Is it true you swallow 8 spiders each year in your sleep?

July 2024 · 3 minute read

The claim:

Humans sometimes swallow spiders (as many as eight per year) while we’re sleeping.

The science:

The thought of an eight-legged critter crawling across your pillow, climbing your face and creeping into your mouth while you sleep is the stuff of nightmares. As you ponder that image, consider this: For even one spider to end up in your mouth would require a series of unlikely events. Here’s why:

What else you should know:

This myth has taken various forms. Both a Guardian article and a Snapple cap “Real Fact” repeated the notion that the average human swallows eight spiders in a lifetime during sleep. (A Snapple spokesperson said that the “fact” was “retired” in 2014.)

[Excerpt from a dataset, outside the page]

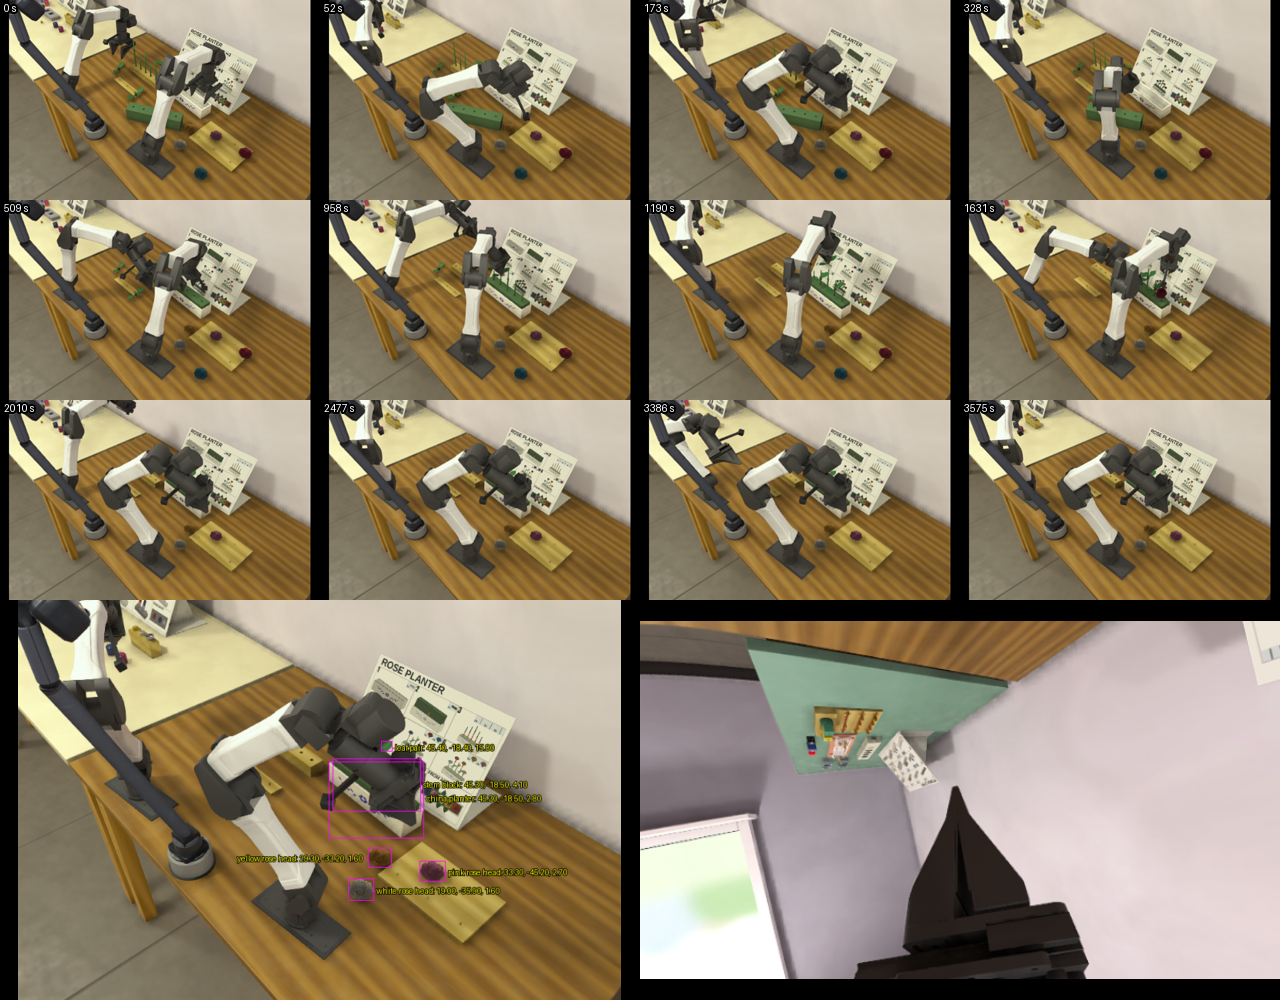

In 2001, Snopes repeated a variation of the claim, asking the question “Do people swallow eight spiders a year in their sleep?” It told the story of Lisa Birgit Holst, who in 1993 included the claim in an article for “PC Professional.” Snopes has since acknowledged that both “PC Professional” and the columnist were fake, and this origin story was a joke. The name Lisa Birgit Holst is an anagram for “This is a big troll.”

The bottom line:

The odds of a spider falling or crawling into your mouth even one time are virtually zero.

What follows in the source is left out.